Buried and Surface Mine Detection From Thermal Image Time Series


KAYA S., LELOĞLU U. M.

IEEE JOURNAL OF SELECTED TOPICS IN APPLIED EARTH OBSERVATIONS AND REMOTE SENSING, cilt.10, sa.10, ss.4544-4552, 2017 (SCI-Expanded) identifier identifier

Özet

Millions of buried and surface landmines throughout the world will continue to kill and injure people for many decades. Reliable landmine detection systems, especially those that do not require that an operator enters a minefield, are demanded. In such systems, data are captured by sensors and processed with signal-processing techniques. In recent studies, ground-penetrating radars, ultrasound transducers, metal detectors, and infrared sensors have been used to capture data as individual images or image time series. Bare soil and mines have different thermal characteristics, and this difference can be observed on the soil surface with thermal sensors.
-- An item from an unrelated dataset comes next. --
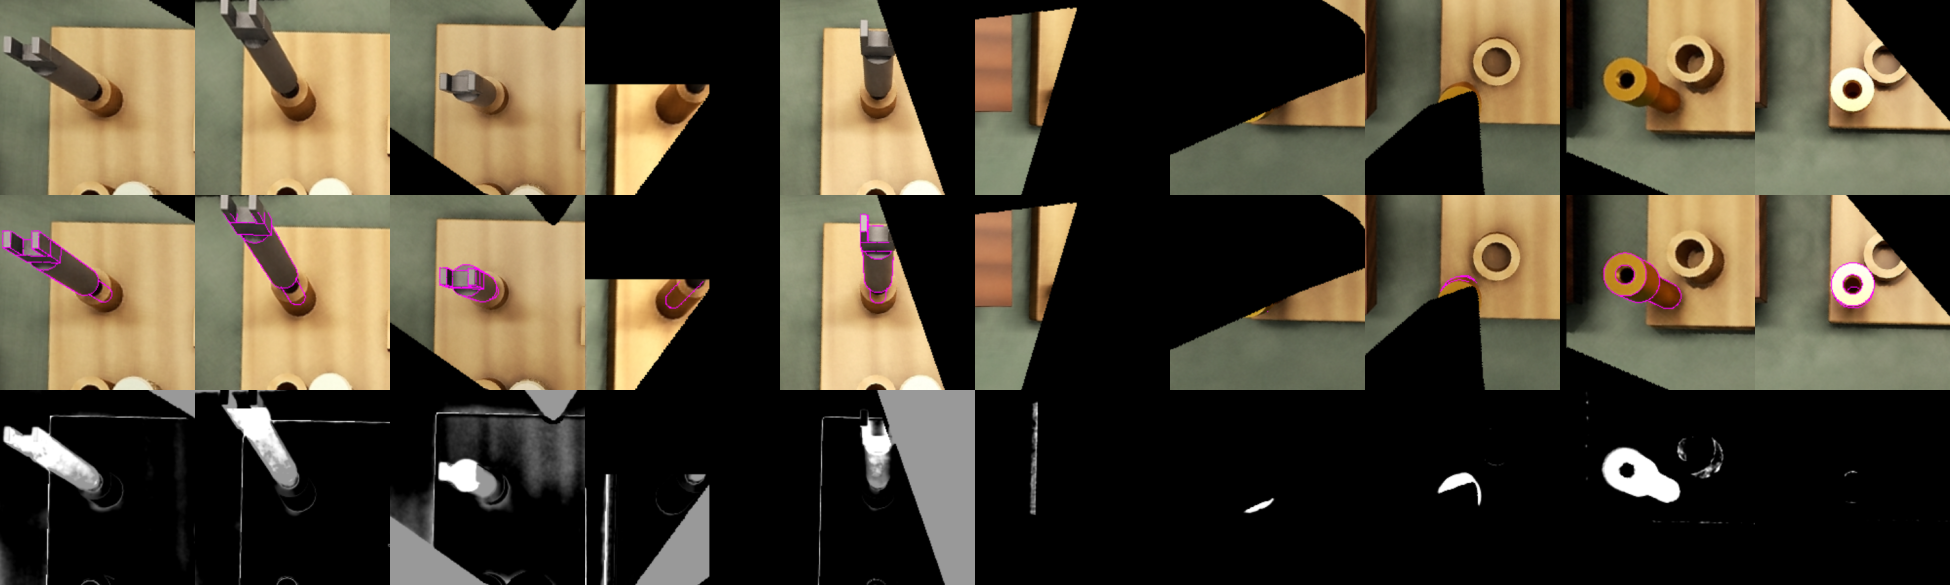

Since this is a dynamic behavior driven by radiation from the sun and changes with temperature during the day, it can be observed better in thermal image time series. In the proposed method, a two-step approach is adopted: pixelwise classification followed by mine detection. In the first step, a specific spatial filter is applied on images and the filtered image series is classified pixelwise using supervised classification. In the second step, the classified pixels are combined after a smoothing operation to detect mines. The types of the detected mines can also be determined. The method is tested on real data to quantify its classification and detection performance. The results are quite promising. Among the classifiers tested in this paper, the quadratic discriminate function classifier produces the best results.